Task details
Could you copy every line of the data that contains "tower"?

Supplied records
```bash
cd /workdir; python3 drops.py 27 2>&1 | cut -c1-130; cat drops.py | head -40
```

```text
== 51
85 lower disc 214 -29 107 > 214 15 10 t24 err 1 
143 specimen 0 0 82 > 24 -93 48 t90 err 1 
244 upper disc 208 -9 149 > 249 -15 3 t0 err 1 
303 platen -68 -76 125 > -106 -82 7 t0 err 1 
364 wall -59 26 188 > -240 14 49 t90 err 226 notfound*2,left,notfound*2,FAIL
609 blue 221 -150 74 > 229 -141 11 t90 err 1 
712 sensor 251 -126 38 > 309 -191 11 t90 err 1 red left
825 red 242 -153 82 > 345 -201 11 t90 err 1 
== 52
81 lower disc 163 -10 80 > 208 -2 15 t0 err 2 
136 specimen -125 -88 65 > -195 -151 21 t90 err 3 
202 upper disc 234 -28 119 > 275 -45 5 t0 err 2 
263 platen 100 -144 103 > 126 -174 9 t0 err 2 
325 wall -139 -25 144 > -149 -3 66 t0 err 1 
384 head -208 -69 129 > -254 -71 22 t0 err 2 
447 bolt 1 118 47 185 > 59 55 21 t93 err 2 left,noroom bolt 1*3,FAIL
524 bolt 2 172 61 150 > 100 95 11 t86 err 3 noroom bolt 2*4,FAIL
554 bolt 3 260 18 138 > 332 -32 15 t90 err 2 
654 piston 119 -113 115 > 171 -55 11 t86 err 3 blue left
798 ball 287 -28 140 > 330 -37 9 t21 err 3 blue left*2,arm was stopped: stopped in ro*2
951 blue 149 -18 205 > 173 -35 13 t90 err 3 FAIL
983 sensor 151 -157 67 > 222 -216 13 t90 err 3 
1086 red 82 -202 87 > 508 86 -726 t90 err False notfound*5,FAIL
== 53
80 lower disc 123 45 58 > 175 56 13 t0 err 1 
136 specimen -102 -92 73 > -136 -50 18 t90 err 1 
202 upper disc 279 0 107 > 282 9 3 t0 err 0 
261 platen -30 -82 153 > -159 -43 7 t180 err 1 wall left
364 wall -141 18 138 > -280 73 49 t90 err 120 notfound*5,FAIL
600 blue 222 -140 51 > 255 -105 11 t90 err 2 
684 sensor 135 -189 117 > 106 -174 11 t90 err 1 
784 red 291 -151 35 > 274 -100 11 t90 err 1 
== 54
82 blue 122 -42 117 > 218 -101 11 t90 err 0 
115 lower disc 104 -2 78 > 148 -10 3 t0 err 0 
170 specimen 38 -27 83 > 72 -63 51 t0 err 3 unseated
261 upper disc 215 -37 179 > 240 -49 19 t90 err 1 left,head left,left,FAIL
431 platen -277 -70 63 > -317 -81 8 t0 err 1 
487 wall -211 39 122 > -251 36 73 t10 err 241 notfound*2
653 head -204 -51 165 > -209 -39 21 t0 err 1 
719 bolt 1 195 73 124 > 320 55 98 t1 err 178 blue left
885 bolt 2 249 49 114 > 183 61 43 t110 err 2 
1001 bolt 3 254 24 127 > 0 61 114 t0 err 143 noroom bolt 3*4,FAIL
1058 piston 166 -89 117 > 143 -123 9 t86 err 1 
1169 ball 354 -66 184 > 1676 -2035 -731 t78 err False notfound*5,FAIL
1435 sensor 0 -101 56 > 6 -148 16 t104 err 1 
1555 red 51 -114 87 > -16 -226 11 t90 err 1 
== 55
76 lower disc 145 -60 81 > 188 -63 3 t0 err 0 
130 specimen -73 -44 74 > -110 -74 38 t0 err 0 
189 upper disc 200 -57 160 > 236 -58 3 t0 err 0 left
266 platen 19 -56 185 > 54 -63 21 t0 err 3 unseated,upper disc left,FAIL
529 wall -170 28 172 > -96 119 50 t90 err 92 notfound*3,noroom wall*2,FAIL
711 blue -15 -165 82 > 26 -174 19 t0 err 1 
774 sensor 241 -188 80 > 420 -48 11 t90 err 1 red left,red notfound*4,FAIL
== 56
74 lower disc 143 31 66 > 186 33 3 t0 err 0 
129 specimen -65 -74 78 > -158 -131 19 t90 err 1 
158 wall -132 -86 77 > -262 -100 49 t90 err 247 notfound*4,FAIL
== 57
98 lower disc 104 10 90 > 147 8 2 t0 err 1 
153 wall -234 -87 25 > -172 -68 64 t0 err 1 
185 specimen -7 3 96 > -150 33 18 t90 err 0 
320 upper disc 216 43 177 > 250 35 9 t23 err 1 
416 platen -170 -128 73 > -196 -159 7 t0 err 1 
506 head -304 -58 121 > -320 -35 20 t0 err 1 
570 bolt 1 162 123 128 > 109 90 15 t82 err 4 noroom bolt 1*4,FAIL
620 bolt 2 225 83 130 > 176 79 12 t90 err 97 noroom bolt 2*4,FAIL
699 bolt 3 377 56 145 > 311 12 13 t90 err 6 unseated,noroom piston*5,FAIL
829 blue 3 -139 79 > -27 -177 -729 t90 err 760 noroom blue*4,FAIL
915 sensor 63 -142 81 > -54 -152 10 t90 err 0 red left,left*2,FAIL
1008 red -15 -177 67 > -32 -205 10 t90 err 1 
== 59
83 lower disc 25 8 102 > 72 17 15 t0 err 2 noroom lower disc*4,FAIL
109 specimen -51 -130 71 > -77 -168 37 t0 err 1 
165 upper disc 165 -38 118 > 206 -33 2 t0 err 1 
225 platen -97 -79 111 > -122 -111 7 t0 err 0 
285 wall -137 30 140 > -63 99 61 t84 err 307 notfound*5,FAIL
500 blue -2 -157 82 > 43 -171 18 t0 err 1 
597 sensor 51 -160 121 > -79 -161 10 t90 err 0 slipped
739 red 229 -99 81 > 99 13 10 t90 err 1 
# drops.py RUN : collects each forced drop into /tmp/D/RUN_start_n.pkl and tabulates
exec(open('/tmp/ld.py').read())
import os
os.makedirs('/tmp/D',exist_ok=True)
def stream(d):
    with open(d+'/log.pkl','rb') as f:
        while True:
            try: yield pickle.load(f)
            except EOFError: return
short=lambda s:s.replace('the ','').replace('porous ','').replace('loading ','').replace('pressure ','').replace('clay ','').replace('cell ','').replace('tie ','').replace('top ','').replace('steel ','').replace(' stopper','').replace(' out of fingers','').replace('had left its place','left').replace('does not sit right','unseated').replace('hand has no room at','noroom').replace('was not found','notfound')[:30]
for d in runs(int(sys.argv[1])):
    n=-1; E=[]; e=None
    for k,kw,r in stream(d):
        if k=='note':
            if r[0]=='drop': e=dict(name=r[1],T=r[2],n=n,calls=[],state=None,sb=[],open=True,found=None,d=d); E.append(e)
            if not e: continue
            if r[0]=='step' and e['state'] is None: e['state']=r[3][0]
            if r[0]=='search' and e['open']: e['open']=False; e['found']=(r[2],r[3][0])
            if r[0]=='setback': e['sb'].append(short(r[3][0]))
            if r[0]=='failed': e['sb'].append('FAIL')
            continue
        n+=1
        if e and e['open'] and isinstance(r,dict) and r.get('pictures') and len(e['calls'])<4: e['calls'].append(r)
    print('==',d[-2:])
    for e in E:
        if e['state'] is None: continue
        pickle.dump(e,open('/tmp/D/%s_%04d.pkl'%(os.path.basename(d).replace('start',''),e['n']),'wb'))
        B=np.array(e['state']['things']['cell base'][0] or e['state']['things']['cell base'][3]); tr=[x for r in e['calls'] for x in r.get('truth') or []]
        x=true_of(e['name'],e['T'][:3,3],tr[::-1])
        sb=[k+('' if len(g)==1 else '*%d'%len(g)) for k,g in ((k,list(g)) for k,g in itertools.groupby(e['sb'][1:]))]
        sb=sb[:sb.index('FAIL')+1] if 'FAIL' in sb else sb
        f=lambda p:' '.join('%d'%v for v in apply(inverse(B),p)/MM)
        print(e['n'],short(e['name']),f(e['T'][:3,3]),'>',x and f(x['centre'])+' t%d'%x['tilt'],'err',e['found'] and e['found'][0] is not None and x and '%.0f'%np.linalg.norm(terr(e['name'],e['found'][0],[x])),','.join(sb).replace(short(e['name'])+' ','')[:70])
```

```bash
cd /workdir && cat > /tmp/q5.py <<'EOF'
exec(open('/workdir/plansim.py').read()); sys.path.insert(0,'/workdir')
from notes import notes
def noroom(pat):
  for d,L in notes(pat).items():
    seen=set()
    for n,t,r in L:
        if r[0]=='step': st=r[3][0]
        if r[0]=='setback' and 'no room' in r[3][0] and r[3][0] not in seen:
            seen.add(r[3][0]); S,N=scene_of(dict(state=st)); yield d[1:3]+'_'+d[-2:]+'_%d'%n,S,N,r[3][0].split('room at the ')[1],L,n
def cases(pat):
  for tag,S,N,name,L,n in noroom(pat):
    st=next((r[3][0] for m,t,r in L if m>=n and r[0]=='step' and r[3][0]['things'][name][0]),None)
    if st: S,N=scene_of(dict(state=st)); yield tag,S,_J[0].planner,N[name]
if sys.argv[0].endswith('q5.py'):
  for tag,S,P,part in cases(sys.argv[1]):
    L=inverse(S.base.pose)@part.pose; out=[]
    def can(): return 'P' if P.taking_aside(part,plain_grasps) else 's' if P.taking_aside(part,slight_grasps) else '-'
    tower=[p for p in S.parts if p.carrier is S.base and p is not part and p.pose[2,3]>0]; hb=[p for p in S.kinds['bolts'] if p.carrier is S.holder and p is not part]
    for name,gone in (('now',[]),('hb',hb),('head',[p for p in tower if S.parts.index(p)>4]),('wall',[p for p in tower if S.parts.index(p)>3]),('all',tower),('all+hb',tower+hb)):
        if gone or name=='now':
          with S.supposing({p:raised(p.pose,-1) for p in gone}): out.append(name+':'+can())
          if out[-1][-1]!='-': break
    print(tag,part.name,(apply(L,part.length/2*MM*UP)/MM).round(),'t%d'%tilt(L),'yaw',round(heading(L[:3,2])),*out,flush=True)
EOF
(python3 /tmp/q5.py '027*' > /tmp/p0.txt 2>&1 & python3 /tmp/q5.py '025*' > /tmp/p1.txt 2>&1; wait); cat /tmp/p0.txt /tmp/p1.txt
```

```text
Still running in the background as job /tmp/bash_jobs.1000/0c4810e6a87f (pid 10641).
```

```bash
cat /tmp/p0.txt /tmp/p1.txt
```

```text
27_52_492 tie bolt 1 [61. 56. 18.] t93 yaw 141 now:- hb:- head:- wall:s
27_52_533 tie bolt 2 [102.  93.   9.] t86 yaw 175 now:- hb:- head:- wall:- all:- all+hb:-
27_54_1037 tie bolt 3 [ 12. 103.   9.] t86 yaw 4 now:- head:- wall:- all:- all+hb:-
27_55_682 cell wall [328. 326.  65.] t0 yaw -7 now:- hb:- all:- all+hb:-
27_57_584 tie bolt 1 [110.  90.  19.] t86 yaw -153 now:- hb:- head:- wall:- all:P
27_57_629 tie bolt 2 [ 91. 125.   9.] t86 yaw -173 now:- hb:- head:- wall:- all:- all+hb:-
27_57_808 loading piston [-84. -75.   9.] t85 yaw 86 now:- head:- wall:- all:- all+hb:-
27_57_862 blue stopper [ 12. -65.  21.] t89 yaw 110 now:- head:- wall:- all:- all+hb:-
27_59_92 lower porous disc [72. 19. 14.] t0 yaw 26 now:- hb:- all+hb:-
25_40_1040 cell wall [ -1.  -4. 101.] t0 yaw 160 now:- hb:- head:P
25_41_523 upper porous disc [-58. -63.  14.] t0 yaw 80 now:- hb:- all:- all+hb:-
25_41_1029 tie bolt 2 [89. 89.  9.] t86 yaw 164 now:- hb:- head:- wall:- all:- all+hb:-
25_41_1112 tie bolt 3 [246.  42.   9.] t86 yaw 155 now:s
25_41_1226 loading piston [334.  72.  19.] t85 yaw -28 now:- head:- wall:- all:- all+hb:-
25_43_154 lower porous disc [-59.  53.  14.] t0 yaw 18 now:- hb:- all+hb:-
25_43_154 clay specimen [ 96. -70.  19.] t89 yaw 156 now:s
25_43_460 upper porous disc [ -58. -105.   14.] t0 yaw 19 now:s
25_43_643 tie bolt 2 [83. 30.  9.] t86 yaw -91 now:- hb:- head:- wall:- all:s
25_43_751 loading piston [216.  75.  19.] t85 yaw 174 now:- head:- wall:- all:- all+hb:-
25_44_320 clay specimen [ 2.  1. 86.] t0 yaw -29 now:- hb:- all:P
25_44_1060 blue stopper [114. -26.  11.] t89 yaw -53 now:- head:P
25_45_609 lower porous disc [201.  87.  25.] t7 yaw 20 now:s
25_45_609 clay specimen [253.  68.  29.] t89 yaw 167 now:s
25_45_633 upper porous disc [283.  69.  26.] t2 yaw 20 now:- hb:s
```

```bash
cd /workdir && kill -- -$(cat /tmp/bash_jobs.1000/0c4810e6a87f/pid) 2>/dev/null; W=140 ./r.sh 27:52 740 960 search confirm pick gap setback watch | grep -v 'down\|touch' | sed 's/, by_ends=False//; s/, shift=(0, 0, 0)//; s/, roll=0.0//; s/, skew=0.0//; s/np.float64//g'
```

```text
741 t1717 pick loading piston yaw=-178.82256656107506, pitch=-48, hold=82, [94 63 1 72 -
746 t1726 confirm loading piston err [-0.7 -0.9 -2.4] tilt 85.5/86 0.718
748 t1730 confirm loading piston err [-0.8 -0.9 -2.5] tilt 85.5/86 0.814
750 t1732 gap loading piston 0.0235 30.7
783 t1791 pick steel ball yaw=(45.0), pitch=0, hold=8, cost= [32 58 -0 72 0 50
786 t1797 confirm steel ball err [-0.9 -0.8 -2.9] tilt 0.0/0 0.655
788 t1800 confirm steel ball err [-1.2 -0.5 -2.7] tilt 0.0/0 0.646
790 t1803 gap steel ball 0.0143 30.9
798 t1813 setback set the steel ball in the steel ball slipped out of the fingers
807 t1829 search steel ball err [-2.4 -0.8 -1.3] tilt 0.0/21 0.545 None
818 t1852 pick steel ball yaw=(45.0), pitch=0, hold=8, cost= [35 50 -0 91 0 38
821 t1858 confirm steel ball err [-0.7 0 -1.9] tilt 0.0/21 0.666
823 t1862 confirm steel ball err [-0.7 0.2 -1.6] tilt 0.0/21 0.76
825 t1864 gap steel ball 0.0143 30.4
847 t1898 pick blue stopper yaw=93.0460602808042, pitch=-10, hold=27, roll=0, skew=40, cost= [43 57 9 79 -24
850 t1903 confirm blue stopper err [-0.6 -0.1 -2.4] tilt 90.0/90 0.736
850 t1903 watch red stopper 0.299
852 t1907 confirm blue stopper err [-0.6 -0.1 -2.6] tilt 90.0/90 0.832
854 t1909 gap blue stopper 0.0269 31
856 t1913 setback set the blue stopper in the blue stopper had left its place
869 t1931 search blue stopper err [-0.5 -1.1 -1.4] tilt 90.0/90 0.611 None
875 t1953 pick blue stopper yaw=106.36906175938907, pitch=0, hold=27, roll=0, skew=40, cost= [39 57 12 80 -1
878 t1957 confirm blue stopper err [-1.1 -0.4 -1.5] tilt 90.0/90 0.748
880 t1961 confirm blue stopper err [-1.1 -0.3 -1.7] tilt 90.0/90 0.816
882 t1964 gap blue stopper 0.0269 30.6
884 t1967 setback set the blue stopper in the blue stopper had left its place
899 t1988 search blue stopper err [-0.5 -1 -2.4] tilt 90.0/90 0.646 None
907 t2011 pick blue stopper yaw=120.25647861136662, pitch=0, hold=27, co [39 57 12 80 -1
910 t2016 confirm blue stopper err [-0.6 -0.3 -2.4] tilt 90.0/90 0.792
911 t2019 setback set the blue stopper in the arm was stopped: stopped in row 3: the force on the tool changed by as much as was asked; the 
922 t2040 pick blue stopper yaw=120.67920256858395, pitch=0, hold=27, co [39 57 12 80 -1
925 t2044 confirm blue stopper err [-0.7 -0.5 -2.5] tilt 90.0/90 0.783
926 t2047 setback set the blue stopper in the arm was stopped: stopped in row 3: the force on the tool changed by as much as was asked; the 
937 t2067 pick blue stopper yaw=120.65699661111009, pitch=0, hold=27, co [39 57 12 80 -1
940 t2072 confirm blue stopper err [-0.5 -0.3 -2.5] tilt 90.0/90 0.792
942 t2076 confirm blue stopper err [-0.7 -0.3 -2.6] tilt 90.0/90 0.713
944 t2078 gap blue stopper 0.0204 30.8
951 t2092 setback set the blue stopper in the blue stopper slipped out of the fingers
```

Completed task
    tower=[p for p in S.parts if p.carrier is S.base and p is not part and p.pose[2,3]>0]; hb=[p for p in S.kinds['bolts'] if p.carrier is S.holder and p is not part]
    for name,gone in (('now',[]),('hb',hb),('head',[p for p in tower if S.parts.index(p)>4]),('wall',[p for p in tower if S.parts.index(p)>3]),('all',tower),('all+hb',tower+hb)):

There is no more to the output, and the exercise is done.